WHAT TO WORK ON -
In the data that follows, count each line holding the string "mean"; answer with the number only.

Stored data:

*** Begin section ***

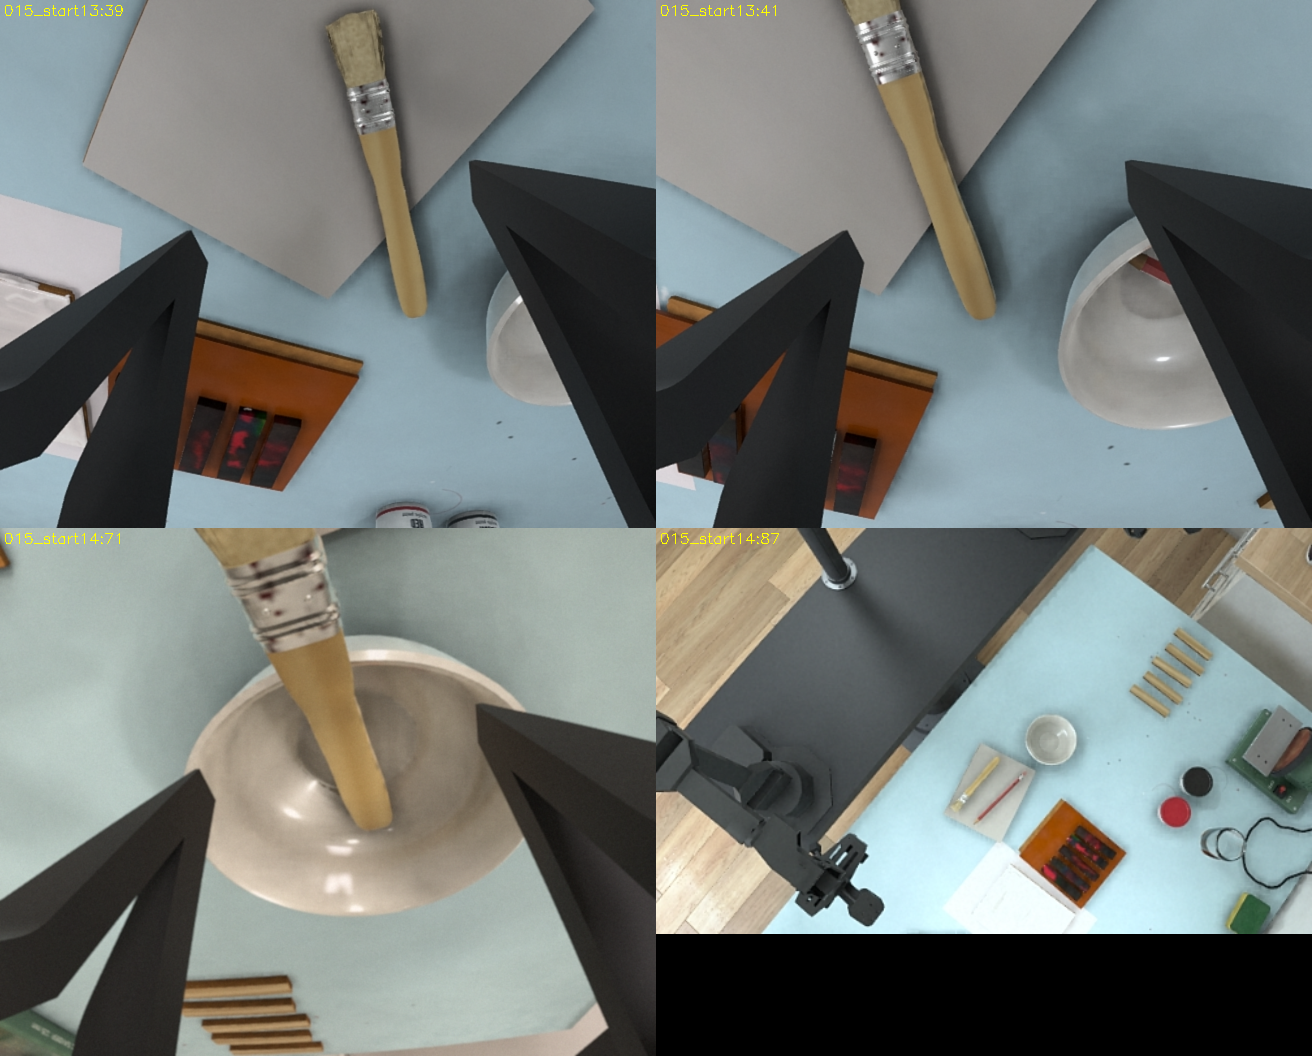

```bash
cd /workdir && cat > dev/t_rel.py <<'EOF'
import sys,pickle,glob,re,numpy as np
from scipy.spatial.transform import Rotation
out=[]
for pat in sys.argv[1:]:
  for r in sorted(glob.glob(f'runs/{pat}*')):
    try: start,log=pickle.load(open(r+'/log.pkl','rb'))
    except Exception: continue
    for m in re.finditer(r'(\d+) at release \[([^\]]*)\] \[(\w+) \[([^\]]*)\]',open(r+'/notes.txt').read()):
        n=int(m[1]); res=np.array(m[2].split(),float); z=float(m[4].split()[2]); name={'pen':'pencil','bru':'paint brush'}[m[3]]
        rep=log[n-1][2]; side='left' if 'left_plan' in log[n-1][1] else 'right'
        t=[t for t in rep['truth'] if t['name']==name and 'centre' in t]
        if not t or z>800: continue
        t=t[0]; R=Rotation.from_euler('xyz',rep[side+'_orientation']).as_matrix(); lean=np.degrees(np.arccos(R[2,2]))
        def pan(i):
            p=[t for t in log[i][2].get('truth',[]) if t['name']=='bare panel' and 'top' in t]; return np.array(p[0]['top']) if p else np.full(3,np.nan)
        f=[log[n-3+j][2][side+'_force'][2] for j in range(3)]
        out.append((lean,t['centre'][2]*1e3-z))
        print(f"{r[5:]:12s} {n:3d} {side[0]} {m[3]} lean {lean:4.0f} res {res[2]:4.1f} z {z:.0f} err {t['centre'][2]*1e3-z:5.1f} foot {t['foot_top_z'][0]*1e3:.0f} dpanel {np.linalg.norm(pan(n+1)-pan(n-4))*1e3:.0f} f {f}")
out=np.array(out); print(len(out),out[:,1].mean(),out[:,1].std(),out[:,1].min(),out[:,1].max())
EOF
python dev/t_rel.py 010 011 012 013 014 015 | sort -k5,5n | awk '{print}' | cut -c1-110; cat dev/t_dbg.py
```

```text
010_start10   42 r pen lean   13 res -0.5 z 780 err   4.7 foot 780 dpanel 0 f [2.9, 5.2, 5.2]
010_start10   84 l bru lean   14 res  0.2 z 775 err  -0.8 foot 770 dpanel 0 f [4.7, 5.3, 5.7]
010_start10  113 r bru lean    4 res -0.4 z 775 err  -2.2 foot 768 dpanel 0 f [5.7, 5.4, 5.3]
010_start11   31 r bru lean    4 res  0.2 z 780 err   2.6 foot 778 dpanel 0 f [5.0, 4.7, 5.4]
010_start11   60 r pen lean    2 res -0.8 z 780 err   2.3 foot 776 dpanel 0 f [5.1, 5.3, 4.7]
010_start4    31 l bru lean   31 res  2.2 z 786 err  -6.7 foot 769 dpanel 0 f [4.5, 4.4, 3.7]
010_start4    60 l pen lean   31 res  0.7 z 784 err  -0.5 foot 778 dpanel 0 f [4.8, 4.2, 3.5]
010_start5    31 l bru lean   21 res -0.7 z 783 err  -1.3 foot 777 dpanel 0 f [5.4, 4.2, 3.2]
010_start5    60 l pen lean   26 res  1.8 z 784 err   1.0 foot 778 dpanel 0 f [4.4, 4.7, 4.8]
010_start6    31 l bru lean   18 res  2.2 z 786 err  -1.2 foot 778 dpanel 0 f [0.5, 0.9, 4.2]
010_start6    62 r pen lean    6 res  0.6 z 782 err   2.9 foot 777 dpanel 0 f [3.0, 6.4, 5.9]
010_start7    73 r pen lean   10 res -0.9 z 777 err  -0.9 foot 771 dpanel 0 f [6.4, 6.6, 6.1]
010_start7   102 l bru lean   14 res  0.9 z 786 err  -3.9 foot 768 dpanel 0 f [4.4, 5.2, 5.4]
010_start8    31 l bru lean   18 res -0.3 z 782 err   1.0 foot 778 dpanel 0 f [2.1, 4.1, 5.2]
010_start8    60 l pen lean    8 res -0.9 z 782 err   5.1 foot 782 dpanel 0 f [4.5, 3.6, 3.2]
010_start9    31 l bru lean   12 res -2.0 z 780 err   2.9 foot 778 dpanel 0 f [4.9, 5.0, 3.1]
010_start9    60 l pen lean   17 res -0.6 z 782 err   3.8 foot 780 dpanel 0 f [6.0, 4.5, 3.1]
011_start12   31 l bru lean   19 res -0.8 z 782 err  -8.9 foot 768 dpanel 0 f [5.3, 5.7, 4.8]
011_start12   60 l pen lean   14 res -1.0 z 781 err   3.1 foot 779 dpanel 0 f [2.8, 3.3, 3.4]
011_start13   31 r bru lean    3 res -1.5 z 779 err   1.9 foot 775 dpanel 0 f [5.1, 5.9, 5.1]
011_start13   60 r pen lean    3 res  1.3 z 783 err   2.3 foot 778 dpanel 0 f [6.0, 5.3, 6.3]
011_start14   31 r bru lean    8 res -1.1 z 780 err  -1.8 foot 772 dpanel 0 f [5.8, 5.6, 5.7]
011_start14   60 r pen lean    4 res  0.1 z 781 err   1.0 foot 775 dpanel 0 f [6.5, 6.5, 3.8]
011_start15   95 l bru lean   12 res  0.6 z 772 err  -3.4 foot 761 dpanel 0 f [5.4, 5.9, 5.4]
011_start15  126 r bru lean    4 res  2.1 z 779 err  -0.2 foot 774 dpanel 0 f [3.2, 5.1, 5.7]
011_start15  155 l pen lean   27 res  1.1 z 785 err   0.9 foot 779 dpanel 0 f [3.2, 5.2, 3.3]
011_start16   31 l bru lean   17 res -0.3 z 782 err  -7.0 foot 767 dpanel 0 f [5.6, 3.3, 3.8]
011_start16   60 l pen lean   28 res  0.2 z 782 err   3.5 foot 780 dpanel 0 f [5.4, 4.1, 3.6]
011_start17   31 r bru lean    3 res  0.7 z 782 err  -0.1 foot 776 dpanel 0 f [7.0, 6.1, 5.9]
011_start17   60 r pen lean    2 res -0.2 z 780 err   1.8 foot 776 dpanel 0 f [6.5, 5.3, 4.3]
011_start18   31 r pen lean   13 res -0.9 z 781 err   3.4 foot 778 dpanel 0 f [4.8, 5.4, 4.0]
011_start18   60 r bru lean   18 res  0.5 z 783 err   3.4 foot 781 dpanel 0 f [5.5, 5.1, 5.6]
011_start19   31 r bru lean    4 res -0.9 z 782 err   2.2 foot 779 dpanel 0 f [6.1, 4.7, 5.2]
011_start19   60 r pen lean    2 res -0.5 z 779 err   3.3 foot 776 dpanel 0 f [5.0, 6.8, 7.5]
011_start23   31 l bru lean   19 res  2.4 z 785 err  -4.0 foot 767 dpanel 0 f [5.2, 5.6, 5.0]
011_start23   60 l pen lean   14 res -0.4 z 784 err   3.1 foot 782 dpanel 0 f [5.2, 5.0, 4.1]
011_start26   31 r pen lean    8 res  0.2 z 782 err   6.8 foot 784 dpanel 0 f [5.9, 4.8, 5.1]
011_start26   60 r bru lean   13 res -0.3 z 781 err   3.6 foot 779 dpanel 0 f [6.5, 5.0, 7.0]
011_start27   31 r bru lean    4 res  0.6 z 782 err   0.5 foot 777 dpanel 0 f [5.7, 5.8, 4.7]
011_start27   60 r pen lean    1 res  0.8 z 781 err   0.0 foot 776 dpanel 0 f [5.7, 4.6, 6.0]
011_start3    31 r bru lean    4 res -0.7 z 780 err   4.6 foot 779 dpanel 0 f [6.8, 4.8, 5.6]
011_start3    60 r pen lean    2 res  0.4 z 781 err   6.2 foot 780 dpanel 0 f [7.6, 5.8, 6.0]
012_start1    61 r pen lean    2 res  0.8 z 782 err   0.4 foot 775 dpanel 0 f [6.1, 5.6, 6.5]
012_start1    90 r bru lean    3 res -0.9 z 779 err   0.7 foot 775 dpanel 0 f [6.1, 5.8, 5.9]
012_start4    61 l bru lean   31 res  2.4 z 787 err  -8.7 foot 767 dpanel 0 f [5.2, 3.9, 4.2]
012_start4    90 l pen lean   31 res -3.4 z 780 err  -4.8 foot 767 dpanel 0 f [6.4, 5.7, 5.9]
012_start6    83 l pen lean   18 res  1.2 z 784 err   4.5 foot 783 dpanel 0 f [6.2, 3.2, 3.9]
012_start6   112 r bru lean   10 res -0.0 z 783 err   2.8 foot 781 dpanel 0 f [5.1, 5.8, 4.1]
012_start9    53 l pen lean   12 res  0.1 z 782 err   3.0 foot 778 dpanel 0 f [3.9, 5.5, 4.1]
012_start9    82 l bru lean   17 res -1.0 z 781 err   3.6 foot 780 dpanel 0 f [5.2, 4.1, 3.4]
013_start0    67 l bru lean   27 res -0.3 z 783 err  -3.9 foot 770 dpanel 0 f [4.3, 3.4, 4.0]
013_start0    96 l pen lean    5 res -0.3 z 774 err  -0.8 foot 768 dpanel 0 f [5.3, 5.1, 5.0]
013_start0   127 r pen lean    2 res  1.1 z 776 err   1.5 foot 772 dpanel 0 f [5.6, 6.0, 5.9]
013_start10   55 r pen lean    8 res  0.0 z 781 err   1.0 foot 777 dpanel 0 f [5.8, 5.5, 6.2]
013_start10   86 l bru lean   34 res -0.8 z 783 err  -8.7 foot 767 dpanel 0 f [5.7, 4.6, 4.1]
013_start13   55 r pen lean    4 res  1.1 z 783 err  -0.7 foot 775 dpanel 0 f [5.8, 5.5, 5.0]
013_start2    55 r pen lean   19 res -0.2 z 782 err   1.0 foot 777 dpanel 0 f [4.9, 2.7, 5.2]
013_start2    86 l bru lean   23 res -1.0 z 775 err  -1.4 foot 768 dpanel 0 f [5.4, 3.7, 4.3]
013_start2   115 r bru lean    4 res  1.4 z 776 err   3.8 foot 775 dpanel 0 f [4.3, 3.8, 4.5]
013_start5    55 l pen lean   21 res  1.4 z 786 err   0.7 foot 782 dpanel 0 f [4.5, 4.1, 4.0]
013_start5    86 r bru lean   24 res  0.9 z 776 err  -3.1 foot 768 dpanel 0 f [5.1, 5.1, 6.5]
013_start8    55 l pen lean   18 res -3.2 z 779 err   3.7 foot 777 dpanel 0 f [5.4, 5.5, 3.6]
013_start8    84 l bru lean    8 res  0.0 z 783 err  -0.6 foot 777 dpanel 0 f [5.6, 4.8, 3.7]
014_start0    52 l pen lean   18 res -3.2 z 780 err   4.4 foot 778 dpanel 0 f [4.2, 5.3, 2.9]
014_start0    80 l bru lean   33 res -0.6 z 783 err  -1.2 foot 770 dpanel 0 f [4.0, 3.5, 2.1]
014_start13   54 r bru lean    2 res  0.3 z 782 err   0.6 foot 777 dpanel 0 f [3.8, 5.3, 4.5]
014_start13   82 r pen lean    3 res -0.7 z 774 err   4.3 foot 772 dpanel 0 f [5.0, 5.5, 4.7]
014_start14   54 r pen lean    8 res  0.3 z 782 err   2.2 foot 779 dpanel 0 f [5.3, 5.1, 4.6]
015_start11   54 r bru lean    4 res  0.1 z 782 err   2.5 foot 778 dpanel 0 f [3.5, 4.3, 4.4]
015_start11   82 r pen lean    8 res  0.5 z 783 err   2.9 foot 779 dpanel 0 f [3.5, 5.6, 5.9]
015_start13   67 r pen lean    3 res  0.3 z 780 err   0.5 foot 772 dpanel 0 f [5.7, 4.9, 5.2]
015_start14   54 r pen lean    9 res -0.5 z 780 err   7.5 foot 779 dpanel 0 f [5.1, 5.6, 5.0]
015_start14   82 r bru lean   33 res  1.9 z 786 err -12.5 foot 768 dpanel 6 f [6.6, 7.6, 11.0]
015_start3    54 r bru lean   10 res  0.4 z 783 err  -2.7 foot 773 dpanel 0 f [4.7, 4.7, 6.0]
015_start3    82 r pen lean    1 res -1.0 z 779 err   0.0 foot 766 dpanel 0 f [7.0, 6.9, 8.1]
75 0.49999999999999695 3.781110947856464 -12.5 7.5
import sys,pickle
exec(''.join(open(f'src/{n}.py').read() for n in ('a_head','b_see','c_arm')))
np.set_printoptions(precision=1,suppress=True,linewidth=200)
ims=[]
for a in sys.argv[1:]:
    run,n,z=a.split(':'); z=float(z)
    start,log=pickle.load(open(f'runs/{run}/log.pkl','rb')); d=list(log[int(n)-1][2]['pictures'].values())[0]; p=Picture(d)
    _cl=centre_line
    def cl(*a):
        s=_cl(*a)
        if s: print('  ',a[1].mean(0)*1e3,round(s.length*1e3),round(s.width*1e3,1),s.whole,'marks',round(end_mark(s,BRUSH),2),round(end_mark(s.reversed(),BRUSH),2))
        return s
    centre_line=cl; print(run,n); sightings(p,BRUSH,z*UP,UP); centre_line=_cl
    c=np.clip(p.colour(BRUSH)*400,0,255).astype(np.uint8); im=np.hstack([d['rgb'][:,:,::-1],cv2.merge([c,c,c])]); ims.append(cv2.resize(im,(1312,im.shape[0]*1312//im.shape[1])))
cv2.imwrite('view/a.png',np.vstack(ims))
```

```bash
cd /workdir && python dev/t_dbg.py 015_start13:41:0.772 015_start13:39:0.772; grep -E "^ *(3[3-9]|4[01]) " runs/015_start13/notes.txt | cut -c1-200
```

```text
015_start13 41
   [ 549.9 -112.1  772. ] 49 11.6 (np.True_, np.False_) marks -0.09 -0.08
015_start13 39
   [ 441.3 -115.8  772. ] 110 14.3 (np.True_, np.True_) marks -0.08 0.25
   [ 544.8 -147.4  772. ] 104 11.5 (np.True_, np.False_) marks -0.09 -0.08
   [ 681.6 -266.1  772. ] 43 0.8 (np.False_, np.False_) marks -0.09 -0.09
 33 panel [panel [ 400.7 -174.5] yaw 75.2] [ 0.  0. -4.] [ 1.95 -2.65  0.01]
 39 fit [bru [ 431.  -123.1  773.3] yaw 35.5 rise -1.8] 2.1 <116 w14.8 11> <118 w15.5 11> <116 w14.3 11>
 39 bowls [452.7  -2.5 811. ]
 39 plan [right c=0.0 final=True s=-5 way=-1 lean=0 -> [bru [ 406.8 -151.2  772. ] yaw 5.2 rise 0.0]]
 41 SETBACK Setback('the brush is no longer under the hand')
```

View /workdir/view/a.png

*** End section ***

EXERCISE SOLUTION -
2